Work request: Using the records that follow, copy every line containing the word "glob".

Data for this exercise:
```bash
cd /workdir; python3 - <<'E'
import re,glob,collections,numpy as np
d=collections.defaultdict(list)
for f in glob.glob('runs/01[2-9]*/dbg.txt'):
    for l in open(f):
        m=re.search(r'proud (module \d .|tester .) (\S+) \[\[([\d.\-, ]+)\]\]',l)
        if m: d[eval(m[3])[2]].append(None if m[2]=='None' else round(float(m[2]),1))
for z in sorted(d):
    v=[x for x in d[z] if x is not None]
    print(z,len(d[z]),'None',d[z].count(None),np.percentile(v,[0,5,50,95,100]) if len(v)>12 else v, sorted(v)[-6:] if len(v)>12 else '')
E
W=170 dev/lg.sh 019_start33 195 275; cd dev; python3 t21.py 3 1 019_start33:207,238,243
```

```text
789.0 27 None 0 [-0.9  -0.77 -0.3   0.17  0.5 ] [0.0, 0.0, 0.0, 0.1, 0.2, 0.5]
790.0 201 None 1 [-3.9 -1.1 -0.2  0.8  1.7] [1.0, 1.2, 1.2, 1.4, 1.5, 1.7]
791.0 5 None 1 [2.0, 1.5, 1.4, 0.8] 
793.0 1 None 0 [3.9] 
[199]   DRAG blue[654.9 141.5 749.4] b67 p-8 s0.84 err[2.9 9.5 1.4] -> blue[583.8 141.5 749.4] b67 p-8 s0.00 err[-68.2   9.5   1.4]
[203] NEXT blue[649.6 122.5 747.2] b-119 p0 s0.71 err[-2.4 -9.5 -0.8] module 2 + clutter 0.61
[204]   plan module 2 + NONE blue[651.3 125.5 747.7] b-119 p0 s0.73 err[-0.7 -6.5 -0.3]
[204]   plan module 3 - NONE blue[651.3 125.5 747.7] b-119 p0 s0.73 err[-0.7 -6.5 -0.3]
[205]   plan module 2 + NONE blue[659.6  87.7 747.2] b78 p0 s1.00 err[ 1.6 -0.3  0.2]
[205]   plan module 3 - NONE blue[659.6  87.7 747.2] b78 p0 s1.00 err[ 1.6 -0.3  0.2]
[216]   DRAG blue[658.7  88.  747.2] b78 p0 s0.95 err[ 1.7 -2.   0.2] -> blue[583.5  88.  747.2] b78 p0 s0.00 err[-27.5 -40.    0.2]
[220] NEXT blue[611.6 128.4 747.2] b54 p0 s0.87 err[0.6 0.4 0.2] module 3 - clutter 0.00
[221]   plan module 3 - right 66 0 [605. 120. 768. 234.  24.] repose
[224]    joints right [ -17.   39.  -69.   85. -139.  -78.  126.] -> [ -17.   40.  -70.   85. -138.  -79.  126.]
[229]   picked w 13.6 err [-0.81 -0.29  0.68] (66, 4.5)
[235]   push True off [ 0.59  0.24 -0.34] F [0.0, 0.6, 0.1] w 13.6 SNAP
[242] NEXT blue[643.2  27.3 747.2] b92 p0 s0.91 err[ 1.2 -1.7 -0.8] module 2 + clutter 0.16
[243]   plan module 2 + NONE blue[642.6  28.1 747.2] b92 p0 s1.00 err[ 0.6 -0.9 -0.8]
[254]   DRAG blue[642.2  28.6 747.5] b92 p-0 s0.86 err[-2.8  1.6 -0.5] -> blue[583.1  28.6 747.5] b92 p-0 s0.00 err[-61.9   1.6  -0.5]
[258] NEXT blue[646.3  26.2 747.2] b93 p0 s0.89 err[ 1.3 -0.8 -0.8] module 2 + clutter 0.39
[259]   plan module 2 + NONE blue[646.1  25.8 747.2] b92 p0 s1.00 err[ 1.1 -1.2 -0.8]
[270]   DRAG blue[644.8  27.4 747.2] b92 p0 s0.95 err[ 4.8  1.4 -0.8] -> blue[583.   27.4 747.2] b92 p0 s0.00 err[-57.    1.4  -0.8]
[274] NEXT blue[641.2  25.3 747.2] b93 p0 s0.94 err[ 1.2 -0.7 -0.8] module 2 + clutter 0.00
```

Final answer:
import re,glob,collections,numpy as np
for f in glob.glob('runs/01[2-9]*/dbg.txt'):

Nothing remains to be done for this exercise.